Утром я иду на обязательную прогулку. Мы идем очень медленно, потому что коты ловят бабочек, а Балбес нюхает траву. Я смотрю на мутное солнце, на большой клен, на дорожки из паутины, как тонкие мостики между прошлым и будущим. А дома перечитываю «Записки на запястьях» Ольги Паволги. Там есть самое лучшее объяснение, почему я живу в деревне и терплю все бытовые неудобства:
«Папа объяснил мне, почему однажды не захотел возвращаться из деревни в Москву:
– Ну, вот, я подумал, иду я, скажем, в туалет. И что я наблюдаю? Зацветающую сливу на фоне свинцового неба.
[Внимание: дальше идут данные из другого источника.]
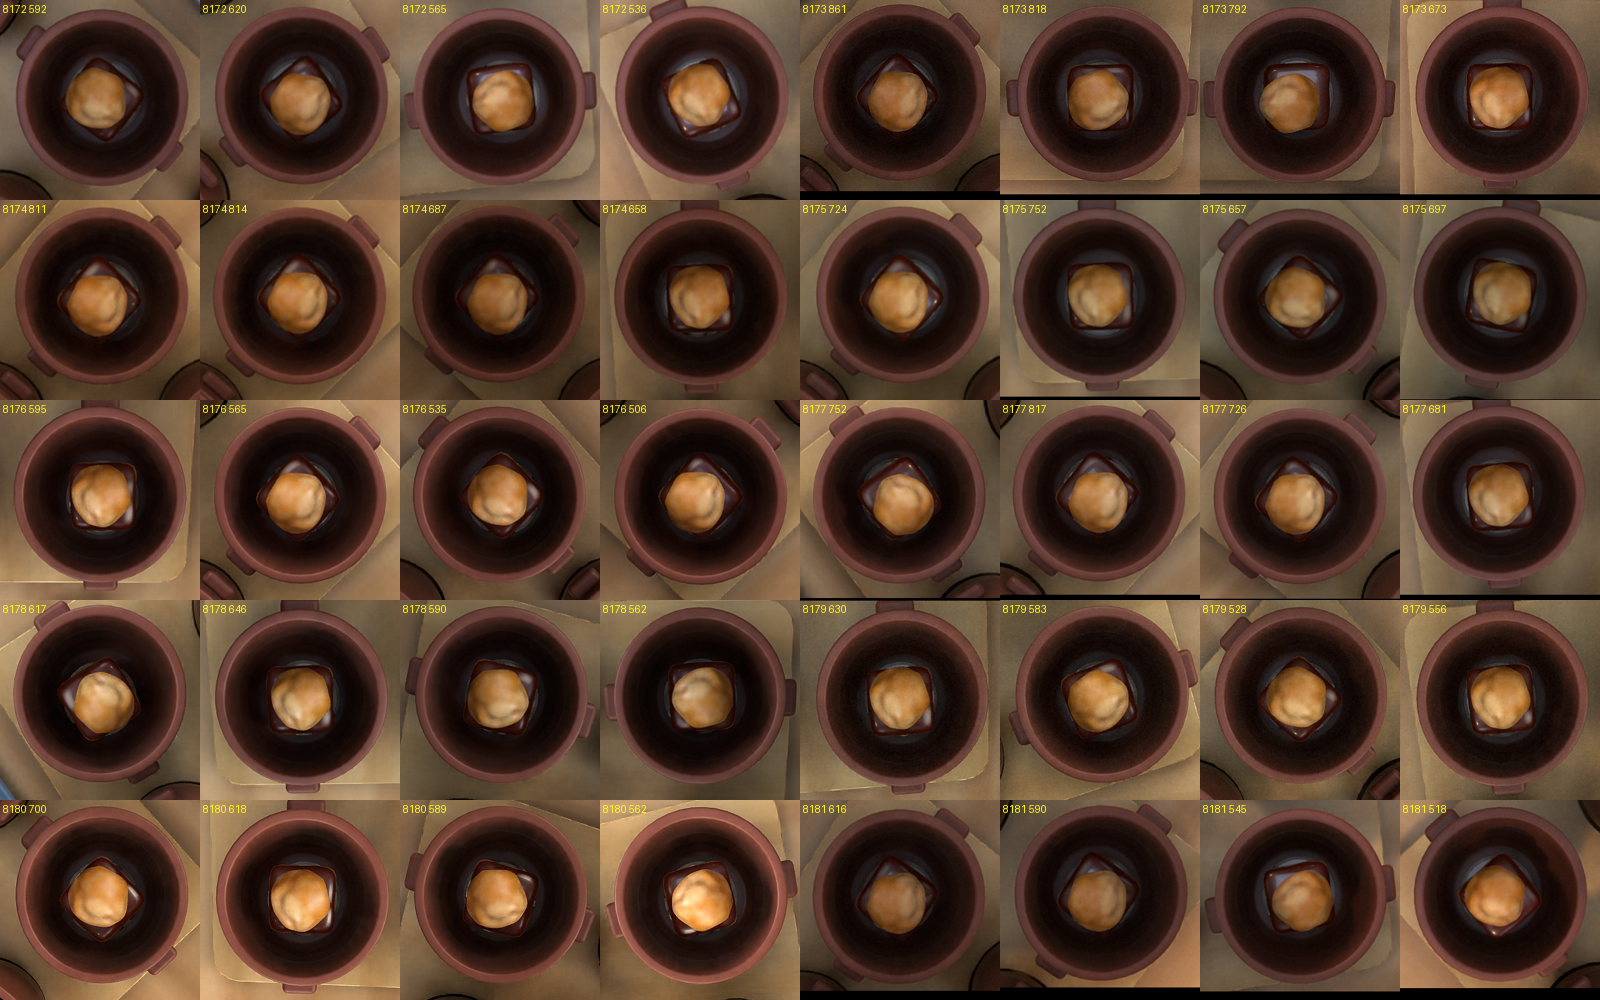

А в Москве по дороге в туалет что я увижу?»
Ради этого неба всё.
Мне иногда страшно становится оттого, что однажды придется отсюда уехать. Ну, например, я выйду замуж. А он, например, из Вологды. И любовь. Поэтому верю, что он почему-то и зачем-то приедет сюда. То есть задача максимально усложняется.
И если у мужчины на аватарке селфи из качалки, а в его галерее – фото, где он в стильном костюме лежит на кожаном диване, и он пишет мне: «Оленька, вы прекрасны, давайте знакомиться», я честно отвечаю: «Здравствуйте, я живу в деревне. У меня три кота и собака. Мы начинаем свой день так: едим и идем кормить соседских курочек, здороваемся с козой, собираем осенние листья, рассматриваем росу. Вы точно уверены, что не промахнулись?»
При знакомстве сразу представляю, впишется ли он в деревню. А в мой дом? А картошку любит? А умеет ли он, в конце концов, топить печь или колоть дрова? Не могу от этого избавиться. Так что надеяться могу только на чудо.
Вообще о моем семейном положении больше всего печалится папа. Помнит всех ухажеров, которых я отвергла, по именам и не забывает мне о них напоминать, как об упущенном навсегда счастье. Мама, которая считает, что Николай Чудотворец, в день памяти которого я родилась, все никак не может мне подобрать достойного кандидата, по этому поводу крайне спокойна.
Когда мама работала в детском саду, каждый день ходила на работу мимо церкви имени любимого святителя. Говорит: «Я когда шла мимо храма, всегда просила, чтобы Николай Угодник послал тебе достойного мужа. И когда обратно шла – тоже!»